Warrants.  The warrant to purchase 69,930 shares of Company common stock issued in connection with the acquisition of AutoUSA on January 13, 2014 (“AutoUSA Acquisition Date”) was valued at $7.35 per share for a total value of $0.5 million (“AutoUSA Warrant”).  The Company used an option pricing model to determine the value of the AutoUSA Warrant.  Key assumptions used in valuing the AutoUSA Warrant are as follows: risk-free rate of 1.6%, stock price volatility of 65.0% and a term of 5.0 years.  The AutoUSA Warrant was valued based on long-term stock price volatilities of the Company.  The exercise price of the AutoUSA Warrant is $14.30 per share (as may be adjusted for stock splits, stock dividends, combinations and other similar events).  The AutoUSA Warrant became exercisable on January 13, 2017 and expires on January 13, 2019.  The right to exercise the AutoUSA Warrant is accelerated in the event of a change in control of the Company.

 

The warrant to purchase up to 148,240 shares of Series B Preferred Stock issued in connection with the acquisition of AutoWeb, Inc. (“AutoWeb Warrant”) was valued at $1.72 per share for a total value of $2.5 million.  The Company used an option pricing model to determine the value of the AutoWeb Warrant.  Key assumptions used in valuing the AutoWeb Warrant are as follows: risk-free rate of 1.9%, stock price volatility of 74.0% and a term of 7.0 years.  The AutoWeb Warrant was valued based on long-term stock price volatilities of the Company’s Common Stock.  On June 22, 2017, the Company received stockholder approval which resulted in the automatic conversion of the AutoWeb Warrant into warrants to acquire up to 1,482,400 shares of Common Stock at an exercise price of $18.45 per share of Common Stock.

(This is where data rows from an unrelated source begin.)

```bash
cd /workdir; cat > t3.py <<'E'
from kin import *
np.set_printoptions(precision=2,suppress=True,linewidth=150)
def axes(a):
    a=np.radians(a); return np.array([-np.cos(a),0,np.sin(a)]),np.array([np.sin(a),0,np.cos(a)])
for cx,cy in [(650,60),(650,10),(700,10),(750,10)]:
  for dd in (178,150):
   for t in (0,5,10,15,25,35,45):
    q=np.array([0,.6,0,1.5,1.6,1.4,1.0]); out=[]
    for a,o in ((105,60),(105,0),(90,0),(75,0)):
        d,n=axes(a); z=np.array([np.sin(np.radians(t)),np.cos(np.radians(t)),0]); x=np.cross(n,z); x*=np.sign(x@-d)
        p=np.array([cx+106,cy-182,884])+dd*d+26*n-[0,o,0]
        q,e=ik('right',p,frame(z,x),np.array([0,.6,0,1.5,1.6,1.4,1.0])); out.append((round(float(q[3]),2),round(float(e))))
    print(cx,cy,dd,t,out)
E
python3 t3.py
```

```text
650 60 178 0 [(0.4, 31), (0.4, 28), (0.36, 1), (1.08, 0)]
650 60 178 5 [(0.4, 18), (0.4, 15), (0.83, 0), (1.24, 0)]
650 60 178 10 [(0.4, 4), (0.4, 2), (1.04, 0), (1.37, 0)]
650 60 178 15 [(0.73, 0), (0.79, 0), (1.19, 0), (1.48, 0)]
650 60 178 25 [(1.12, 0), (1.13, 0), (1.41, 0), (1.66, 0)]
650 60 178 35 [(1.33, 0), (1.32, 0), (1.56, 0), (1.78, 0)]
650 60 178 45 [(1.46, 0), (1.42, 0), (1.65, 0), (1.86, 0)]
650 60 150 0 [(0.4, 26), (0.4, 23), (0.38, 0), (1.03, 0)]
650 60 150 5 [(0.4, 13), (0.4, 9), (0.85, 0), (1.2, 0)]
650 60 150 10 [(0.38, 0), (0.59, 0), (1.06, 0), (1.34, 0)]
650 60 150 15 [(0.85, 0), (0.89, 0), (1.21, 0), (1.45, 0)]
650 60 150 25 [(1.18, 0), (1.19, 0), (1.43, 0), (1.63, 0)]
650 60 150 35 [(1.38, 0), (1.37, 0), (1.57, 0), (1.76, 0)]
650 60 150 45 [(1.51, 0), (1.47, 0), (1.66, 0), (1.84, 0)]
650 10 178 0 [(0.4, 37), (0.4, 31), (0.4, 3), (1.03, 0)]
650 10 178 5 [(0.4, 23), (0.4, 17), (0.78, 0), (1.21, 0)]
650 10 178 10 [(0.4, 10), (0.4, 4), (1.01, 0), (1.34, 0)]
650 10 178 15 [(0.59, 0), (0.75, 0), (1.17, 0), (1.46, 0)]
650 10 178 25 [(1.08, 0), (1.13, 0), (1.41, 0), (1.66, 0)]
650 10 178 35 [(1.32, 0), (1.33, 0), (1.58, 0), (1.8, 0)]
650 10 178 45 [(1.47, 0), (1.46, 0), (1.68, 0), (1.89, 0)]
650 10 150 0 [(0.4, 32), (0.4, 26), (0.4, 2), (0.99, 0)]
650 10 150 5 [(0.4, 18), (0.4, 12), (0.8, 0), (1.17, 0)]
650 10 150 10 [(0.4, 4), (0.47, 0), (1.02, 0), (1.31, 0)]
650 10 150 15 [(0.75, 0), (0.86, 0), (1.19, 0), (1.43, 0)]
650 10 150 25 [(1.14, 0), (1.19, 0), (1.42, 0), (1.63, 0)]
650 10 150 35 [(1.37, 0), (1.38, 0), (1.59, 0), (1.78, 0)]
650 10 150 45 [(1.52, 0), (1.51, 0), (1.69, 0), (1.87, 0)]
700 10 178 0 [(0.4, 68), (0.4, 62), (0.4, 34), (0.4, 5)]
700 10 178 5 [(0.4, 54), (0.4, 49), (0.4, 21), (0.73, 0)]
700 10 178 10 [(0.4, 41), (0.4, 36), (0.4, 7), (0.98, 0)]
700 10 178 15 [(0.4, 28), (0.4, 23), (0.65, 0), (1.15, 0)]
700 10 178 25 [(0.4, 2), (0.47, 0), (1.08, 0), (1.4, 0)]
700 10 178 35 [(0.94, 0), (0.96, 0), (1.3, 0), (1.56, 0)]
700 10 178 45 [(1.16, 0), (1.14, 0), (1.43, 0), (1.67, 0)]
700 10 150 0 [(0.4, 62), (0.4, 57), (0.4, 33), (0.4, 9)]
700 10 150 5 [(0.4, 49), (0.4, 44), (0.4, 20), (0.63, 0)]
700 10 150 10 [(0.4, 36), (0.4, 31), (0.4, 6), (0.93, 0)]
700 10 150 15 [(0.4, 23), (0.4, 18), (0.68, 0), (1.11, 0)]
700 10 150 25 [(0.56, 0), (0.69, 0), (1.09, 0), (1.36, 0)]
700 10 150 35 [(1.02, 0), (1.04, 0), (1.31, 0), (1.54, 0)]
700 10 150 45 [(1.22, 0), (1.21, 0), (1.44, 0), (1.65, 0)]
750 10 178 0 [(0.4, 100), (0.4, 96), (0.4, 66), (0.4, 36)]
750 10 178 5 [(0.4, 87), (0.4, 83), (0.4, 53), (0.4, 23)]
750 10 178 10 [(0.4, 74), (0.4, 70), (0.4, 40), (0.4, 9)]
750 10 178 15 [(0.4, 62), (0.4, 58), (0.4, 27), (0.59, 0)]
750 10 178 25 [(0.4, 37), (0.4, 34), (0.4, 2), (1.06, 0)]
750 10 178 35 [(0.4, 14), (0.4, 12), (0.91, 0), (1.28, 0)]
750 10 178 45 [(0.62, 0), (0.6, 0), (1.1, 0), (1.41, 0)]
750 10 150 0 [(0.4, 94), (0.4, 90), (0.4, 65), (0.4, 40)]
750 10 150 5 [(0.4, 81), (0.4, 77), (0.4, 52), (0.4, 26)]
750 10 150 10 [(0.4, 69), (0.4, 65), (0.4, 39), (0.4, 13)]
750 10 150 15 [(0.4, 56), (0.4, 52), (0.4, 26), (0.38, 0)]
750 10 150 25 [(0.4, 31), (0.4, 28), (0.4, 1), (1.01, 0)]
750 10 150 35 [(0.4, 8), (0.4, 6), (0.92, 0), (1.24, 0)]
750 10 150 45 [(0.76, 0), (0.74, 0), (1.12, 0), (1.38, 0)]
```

The AutoWeb Warrant becomes exercisable on October 1, 2018, subject to the following vesting conditions: (i) with respect to the first one-third (1/3) of the warrant shares, if at any time after the issuance date of the AutoWeb Warrant and prior to the expiration date of the AutoWeb Warrant the weighted average closing price of the Common Stock for the preceding 30 trading days (adjusted for any stock splits, stock dividends, reverse stock splits or combinations of the Common Stock occurring after the issuance date) (“Weighted Average Closing Price”) is at or above $30.00; (ii) with respect to the second one-third (1/3) of the warrant shares, if at any time after the issuance date of the AutoWeb Warrant and prior to the expiration date the Weighted Average Closing Price is at or above $37.50; and (iii) with respect to the last one-third (1/3) of the warrant shares, if at any time after the issuance date of the AutoWeb Warrant and prior to the expiration date the Weighted Average Closing Price is at or above $45.00.  The AutoWeb Warrant expires on October 1, 2022.